Methods Type of targeted behaviour: increase in test ordering (BMD test) + prescribing
Study design: RCT
Country: USA
Participants Setting: primary care
15 practices, 159 providers, 327 patients
Condition: women aged 50 to 89 who had suffered a fracture (any type) and therefore high likelihood of osteoporosis
Interventions 1. Professional intervention (reminders: electronic medical record message about patient’s risk of osteoporosis + distribution of education materials)
2. Professional intervention (reminders + distribution of education materials) + patient mediated (education materials)

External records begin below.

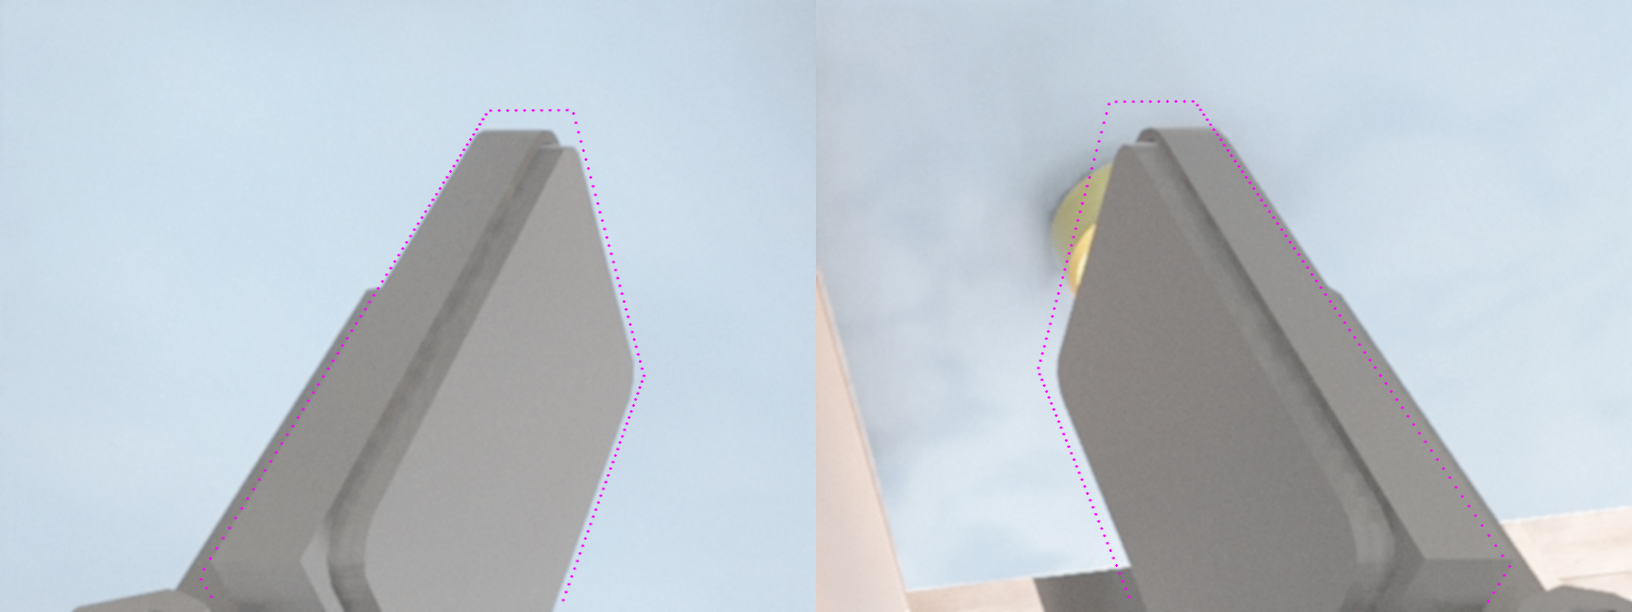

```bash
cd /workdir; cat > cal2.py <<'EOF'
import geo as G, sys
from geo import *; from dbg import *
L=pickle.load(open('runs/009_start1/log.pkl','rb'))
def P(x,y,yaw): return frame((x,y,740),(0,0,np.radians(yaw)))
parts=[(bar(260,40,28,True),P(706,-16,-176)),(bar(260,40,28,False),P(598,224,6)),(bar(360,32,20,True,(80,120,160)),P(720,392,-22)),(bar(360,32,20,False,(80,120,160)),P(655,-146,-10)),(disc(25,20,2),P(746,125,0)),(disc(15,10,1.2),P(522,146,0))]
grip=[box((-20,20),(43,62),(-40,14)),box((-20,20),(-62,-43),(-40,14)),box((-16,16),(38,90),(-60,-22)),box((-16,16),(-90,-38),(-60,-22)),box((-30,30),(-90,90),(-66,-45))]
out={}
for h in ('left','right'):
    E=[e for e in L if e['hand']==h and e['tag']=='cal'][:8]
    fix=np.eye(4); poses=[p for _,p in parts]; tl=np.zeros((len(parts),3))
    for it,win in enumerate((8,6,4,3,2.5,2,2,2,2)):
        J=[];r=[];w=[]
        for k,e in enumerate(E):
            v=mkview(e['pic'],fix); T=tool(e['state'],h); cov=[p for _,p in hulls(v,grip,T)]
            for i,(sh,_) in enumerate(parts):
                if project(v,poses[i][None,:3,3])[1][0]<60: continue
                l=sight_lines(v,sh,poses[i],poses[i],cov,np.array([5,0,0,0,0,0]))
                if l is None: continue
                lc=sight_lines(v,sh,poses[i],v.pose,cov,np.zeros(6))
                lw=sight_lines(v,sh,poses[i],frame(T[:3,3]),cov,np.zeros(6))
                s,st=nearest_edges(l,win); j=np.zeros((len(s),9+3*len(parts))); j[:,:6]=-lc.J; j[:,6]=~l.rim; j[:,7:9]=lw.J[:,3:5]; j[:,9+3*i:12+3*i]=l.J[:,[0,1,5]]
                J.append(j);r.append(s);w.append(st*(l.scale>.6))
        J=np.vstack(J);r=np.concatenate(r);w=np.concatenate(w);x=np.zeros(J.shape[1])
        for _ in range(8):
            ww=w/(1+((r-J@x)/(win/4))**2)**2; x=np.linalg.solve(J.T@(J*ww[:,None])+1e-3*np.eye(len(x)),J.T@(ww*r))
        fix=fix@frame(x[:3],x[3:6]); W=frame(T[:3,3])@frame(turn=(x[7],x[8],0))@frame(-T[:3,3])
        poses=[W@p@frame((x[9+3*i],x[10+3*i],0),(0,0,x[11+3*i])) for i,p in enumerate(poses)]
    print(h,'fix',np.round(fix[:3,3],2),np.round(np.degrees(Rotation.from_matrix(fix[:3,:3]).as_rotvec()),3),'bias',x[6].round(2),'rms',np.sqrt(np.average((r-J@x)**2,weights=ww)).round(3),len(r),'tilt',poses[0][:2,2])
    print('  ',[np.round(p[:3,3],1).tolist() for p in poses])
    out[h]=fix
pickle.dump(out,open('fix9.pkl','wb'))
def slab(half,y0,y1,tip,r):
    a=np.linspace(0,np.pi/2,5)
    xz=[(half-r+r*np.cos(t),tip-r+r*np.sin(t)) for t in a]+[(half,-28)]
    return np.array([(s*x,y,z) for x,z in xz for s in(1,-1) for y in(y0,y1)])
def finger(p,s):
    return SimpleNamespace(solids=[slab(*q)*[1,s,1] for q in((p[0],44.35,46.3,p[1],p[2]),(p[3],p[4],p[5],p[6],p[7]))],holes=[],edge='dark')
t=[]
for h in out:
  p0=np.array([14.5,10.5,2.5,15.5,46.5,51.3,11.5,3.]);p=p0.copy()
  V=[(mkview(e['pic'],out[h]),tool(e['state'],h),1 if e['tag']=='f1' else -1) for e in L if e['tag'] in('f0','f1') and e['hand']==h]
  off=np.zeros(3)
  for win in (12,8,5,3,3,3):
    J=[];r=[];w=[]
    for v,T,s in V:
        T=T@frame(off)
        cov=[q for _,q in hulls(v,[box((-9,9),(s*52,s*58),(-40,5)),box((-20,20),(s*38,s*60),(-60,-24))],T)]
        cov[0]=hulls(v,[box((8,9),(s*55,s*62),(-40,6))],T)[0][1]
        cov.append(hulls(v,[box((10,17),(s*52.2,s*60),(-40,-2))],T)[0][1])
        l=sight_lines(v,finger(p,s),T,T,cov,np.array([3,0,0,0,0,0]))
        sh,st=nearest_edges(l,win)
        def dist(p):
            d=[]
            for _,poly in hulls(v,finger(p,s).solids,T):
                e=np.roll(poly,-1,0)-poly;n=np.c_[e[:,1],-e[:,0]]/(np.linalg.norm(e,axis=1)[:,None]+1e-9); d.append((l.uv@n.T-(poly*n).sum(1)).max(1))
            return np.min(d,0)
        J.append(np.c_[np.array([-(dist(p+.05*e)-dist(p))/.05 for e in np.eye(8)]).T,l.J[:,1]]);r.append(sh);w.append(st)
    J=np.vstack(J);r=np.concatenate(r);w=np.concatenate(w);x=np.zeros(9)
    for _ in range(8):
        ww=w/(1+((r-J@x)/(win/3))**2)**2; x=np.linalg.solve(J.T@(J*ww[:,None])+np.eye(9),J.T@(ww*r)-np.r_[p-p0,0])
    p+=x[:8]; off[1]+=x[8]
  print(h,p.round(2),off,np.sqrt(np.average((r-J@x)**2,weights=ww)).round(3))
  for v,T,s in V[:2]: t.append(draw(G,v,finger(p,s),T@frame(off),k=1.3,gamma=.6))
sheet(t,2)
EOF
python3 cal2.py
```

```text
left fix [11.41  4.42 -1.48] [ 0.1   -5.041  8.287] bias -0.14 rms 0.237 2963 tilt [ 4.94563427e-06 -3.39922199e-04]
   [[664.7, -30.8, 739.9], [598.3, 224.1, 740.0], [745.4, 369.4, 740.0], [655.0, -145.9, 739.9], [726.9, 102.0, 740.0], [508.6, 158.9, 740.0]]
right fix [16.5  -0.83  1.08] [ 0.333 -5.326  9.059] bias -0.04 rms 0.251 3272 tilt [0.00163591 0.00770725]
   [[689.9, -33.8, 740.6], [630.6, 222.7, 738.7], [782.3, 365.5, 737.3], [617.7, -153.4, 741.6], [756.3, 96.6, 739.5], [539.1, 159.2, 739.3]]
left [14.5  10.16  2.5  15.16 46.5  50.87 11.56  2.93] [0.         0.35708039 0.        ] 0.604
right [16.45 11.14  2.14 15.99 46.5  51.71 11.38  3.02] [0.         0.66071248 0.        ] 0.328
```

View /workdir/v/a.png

3. Standard practice control group
Outcomes Professional practice: proportion of study population who received medication for osteoporosis or a BMD test within 6 months after the intervention
Patient level: regular physical activity; total caloric expenditure; total calcium intake; patient satisfaction
Notes Justification for intervention type: previous studies showing electronic medical records effective in other clinical conditions
Intervention fidelity: not reported
Risk of bias
Bias Authors' judgement Support for judgement
Adequate sequence generation? Low risk From report: “A computer random‐number generator seeded by date and time once at the start of the study generated the random sequence”
Allocation concealment? Unclear risk From report: “The study statistician randomized and assigned participants to the study groups”, but not specified if study statistician involved in recruitment process
Blinding? 
 All outcomes Low risk From report: “The study analyst assessing the outcomes was blinded to the treatment groups”
Incomplete outcome data addressed? 
 All outcomes Low risk  
Free of selective reporting? Unclear risk Insufficient information provided
Free of other bias? High risk No protection against contamination.